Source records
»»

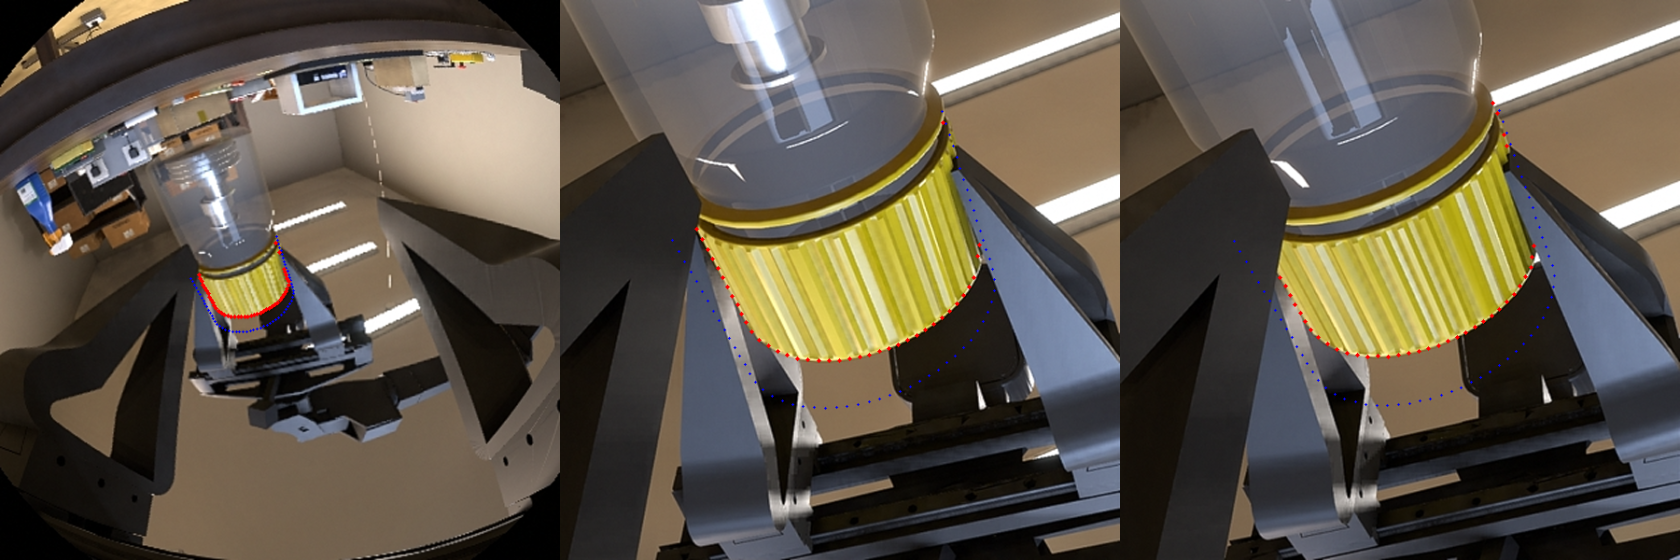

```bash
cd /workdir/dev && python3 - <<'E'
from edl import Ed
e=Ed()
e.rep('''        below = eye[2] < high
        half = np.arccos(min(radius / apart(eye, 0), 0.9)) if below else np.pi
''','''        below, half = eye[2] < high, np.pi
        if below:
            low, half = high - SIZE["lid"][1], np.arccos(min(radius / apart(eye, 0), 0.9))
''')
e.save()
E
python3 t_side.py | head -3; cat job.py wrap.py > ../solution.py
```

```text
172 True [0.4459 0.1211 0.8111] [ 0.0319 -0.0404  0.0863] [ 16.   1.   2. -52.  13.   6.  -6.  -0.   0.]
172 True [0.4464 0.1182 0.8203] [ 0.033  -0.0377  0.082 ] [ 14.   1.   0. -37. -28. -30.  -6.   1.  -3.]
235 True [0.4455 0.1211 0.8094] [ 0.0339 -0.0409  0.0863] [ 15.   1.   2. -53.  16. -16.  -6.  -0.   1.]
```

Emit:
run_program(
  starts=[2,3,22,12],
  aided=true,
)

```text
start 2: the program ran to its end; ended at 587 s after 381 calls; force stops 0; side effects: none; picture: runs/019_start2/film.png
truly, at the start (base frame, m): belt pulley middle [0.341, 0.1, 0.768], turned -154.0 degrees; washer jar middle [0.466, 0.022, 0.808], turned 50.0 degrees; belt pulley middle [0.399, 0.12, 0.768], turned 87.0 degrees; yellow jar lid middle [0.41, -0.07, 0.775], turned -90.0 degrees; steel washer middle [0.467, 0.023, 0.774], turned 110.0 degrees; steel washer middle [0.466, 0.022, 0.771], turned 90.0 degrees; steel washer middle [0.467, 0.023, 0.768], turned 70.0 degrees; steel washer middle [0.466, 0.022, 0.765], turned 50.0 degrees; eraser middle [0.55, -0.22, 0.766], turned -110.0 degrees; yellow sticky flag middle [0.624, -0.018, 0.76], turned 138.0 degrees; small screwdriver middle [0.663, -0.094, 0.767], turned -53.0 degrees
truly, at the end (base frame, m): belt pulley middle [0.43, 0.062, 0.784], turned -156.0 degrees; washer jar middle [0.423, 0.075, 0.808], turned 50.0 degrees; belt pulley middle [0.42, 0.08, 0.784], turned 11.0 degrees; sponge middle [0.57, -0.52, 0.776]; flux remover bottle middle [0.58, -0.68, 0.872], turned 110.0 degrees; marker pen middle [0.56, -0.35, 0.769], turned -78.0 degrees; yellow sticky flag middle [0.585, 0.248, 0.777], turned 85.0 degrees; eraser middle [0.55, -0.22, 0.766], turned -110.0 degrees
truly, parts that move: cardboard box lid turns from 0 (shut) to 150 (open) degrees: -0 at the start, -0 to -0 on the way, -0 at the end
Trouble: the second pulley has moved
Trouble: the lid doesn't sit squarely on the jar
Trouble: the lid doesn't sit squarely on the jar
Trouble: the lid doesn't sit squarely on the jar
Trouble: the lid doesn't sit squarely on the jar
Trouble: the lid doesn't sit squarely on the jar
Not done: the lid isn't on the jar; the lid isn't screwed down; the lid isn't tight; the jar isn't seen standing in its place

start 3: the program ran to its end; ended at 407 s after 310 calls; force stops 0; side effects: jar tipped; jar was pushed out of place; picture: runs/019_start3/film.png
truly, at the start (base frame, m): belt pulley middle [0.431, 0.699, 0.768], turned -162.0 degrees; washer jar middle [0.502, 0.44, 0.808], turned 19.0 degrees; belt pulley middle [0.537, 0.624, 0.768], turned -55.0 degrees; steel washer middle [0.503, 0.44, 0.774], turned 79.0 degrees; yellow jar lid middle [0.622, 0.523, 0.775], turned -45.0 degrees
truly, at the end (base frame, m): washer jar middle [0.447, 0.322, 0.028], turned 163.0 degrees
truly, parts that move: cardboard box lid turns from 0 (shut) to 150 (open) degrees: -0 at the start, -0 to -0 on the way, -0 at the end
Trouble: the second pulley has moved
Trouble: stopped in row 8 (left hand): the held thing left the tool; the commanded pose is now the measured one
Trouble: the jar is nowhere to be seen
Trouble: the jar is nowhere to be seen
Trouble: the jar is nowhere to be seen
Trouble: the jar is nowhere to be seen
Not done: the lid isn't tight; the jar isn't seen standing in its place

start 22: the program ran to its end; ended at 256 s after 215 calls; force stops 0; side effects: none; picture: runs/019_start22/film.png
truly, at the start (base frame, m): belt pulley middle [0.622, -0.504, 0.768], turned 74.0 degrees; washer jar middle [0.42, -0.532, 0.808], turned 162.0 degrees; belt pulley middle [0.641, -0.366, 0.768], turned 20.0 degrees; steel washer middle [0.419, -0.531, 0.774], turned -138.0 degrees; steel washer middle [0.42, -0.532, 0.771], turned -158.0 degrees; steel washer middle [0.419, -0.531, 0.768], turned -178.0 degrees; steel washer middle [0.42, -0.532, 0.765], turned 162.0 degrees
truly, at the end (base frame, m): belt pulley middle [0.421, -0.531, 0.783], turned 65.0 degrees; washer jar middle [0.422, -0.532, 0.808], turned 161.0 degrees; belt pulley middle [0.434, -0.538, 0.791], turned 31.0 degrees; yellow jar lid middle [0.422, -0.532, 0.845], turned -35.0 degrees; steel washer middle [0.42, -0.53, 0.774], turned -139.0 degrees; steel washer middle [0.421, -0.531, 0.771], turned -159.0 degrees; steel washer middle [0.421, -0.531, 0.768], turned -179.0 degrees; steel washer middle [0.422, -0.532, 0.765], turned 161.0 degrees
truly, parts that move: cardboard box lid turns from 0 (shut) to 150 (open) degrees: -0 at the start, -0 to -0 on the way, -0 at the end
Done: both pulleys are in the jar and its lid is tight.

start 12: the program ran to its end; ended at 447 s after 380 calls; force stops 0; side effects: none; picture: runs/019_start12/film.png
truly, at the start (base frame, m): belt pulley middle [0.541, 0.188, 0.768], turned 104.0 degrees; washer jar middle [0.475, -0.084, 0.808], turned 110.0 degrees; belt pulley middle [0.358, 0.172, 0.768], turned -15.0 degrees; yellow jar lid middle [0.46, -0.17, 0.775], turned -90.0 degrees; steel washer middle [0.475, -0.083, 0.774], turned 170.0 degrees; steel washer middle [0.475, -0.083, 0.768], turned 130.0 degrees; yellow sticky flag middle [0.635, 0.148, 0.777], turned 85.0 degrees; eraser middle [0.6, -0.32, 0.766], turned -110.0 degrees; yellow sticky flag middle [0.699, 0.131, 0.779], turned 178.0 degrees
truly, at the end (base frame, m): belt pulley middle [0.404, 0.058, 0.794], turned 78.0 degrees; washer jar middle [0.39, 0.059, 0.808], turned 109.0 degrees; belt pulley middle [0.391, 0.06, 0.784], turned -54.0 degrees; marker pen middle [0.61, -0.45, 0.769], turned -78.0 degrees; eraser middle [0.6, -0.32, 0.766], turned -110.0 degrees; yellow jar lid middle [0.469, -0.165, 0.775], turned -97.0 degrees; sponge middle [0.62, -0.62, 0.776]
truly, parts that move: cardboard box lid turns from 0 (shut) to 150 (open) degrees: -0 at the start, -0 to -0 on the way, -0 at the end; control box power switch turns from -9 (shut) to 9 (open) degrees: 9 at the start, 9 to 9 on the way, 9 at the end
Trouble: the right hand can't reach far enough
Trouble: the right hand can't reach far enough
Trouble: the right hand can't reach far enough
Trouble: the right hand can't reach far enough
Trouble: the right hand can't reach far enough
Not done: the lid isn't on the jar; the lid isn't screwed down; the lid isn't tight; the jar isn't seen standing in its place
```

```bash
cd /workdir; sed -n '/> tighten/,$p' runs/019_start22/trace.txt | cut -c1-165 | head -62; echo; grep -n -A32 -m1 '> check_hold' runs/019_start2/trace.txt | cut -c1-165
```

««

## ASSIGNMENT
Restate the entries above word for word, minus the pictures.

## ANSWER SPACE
```bash
cd /workdir/dev && python3 - <<'E'
from edl import Ed
e=Ed()
e.rep('''        below = eye[2] < high
        half = np.arccos(min(radius / apart(eye, 0), 0.9)) if below else np.pi
''','''        below, half = eye[2] < high, np.pi
        if below:
            low, half = high - SIZE["lid"][1], np.arccos(min(radius / apart(eye, 0), 0.9))
''')
e.save()
E
python3 t_side.py | head -3; cat job.py wrap.py > ../solution.py
```

```text
172 True [0.4459 0.1211 0.8111] [ 0.0319 -0.0404  0.0863] [ 16.   1.   2. -52.  13.   6.  -6.  -0.   0.]
172 True [0.4464 0.1182 0.8203] [ 0.033  -0.0377  0.082 ] [ 14.   1.   0. -37. -28. -30.  -6.   1.  -3.]
235 True [0.4455 0.1211 0.8094] [ 0.0339 -0.0409  0.0863] [ 15.   1.   2. -53.  16. -16.  -6.  -0.   1.]
```

Emit:
run_program(
  starts=[2,3,22,12],
  aided=true,
)

```text
start 2: the program ran to its end; ended at 587 s after 381 calls; force stops 0; side effects: none; picture: runs/019_start2/film.png
truly, at the start (base frame, m): belt pulley middle [0.341, 0.1, 0.768], turned -154.0 degrees; washer jar middle [0.466, 0.022, 0.808], turned 50.0 degrees; belt pulley middle [0.399, 0.12, 0.768], turned 87.0 degrees; yellow jar lid middle [0.41, -0.07, 0.775], turned -90.0 degrees; steel washer middle [0.467, 0.023, 0.774], turned 110.0 degrees; steel washer middle [0.466, 0.022, 0.771], turned 90.0 degrees; steel washer middle [0.467, 0.023, 0.768], turned 70.0 degrees; steel washer middle [0.466, 0.022, 0.765], turned 50.0 degrees; eraser middle [0.55, -0.22, 0.766], turned -110.0 degrees; yellow sticky flag middle [0.624, -0.018, 0.76], turned 138.0 degrees; small screwdriver middle [0.663, -0.094, 0.767], turned -53.0 degrees
truly, at the end (base frame, m): belt pulley middle [0.43, 0.062, 0.784], turned -156.0 degrees; washer jar middle [0.423, 0.075, 0.808], turned 50.0 degrees; belt pulley middle [0.42, 0.08, 0.784], turned 11.0 degrees; sponge middle [0.57, -0.52, 0.776]; flux remover bottle middle [0.58, -0.68, 0.872], turned 110.0 degrees; marker pen middle [0.56, -0.35, 0.769], turned -78.0 degrees; yellow sticky flag middle [0.585, 0.248, 0.777], turned 85.0 degrees; eraser middle [0.55, -0.22, 0.766], turned -110.0 degrees
truly, parts that move: cardboard box lid turns from 0 (shut) to 150 (open) degrees: -0 at the start, -0 to -0 on the way, -0 at the end
Trouble: the second pulley has moved
Trouble: the lid doesn't sit squarely on the jar
Trouble: the lid doesn't sit squarely on the jar
Trouble: the lid doesn't sit squarely on the jar
Trouble: the lid doesn't sit squarely on the jar
Trouble: the lid doesn't sit squarely on the jar
Not done: the lid isn't on the jar; the lid isn't screwed down; the lid isn't tight; the jar isn't seen standing in its place

start 3: the program ran to its end; ended at 407 s after 310 calls; force stops 0; side effects: jar tipped; jar was pushed out of place; picture: runs/019_start3/film.png
truly, at the start (base frame, m): belt pulley middle [0.431, 0.699, 0.768], turned -162.0 degrees; washer jar middle [0.502, 0.44, 0.808], turned 19.0 degrees; belt pulley middle [0.537, 0.624, 0.768], turned -55.0 degrees; steel washer middle [0.503, 0.44, 0.774], turned 79.0 degrees; yellow jar lid middle [0.622, 0.523, 0.775], turned -45.0 degrees
truly, at the end (base frame, m): washer jar middle [0.447, 0.322, 0.028], turned 163.0 degrees
truly, parts that move: cardboard box lid turns from 0 (shut) to 150 (open) degrees: -0 at the start, -0 to -0 on the way, -0 at the end
Trouble: the second pulley has moved
Trouble: stopped in row 8 (left hand): the held thing left the tool; the commanded pose is now the measured one
Trouble: the jar is nowhere to be seen
Trouble: the jar is nowhere to be seen
Trouble: the jar is nowhere to be seen
Trouble: the jar is nowhere to be seen
Not done: the lid isn't tight; the jar isn't seen standing in its place

start 22: the program ran to its end; ended at 256 s after 215 calls; force stops 0; side effects: none; picture: runs/019_start22/film.png
truly, at the start (base frame, m): belt pulley middle [0.622, -0.504, 0.768], turned 74.0 degrees; washer jar middle [0.42, -0.532, 0.808], turned 162.0 degrees; belt pulley middle [0.641, -0.366, 0.768], turned 20.0 degrees; steel washer middle [0.419, -0.531, 0.774], turned -138.0 degrees; steel washer middle [0.42, -0.532, 0.771], turned -158.0 degrees; steel washer middle [0.419, -0.531, 0.768], turned -178.0 degrees; steel washer middle [0.42, -0.532, 0.765], turned 162.0 degrees
truly, at the end (base frame, m): belt pulley middle [0.421, -0.531, 0.783], turned 65.0 degrees; washer jar middle [0.422, -0.532, 0.808], turned 161.0 degrees; belt pulley middle [0.434, -0.538, 0.791], turned 31.0 degrees; yellow jar lid middle [0.422, -0.532, 0.845], turned -35.0 degrees; steel washer middle [0.42, -0.53, 0.774], turned -139.0 degrees; steel washer middle [0.421, -0.531, 0.771], turned -159.0 degrees; steel washer middle [0.421, -0.531, 0.768], turned -179.0 degrees; steel washer middle [0.422, -0.532, 0.765], turned 161.0 degrees
truly, parts that move: cardboard box lid turns from 0 (shut) to 150 (open) degrees: -0 at the start, -0 to -0 on the way, -0 at the end
Done: both pulleys are in the jar and its lid is tight.

start 12: the program ran to its end; ended at 447 s after 380 calls; force stops 0; side effects: none; picture: runs/019_start12/film.png
truly, at the start (base frame, m): belt pulley middle [0.541, 0.188, 0.768], turned 104.0 degrees; washer jar middle [0.475, -0.084, 0.808], turned 110.0 degrees; belt pulley middle [0.358, 0.172, 0.768], turned -15.0 degrees; yellow jar lid middle [0.46, -0.17, 0.775], turned -90.0 degrees; steel washer middle [0.475, -0.083, 0.774], turned 170.0 degrees; steel washer middle [0.475, -0.083, 0.768], turned 130.0 degrees; yellow sticky flag middle [0.635, 0.148, 0.777], turned 85.0 degrees; eraser middle [0.6, -0.32, 0.766], turned -110.0 degrees; yellow sticky flag middle [0.699, 0.131, 0.779], turned 178.0 degrees
truly, at the end (base frame, m): belt pulley middle [0.404, 0.058, 0.794], turned 78.0 degrees; washer jar middle [0.39, 0.059, 0.808], turned 109.0 degrees; belt pulley middle [0.391, 0.06, 0.784], turned -54.0 degrees; marker pen middle [0.61, -0.45, 0.769], turned -78.0 degrees; eraser middle [0.6, -0.32, 0.766], turned -110.0 degrees; yellow jar lid middle [0.469, -0.165, 0.775], turned -97.0 degrees; sponge middle [0.62, -0.62, 0.776]
truly, parts that move: cardboard box lid turns from 0 (shut) to 150 (open) degrees: -0 at the start, -0 to -0 on the way, -0 at the end; control box power switch turns from -9 (shut) to 9 (open) degrees: 9 at the start, 9 to 9 on the way, 9 at the end
Trouble: the right hand can't reach far enough
Trouble: the right hand can't reach far enough
Trouble: the right hand can't reach far enough
Trouble: the right hand can't reach far enough
Trouble: the right hand can't reach far enough
Not done: the lid isn't on the jar; the lid isn't screwed down; the lid isn't tight; the jar isn't seen standing in its place
```

```bash
cd /workdir; sed -n '/> tighten/,$p' runs/019_start22/trace.txt | cut -c1-165 | head -62; echo; grep -n -A32 -m1 '> check_hold' runs/019_start2/trace.txt | cut -c1-165
```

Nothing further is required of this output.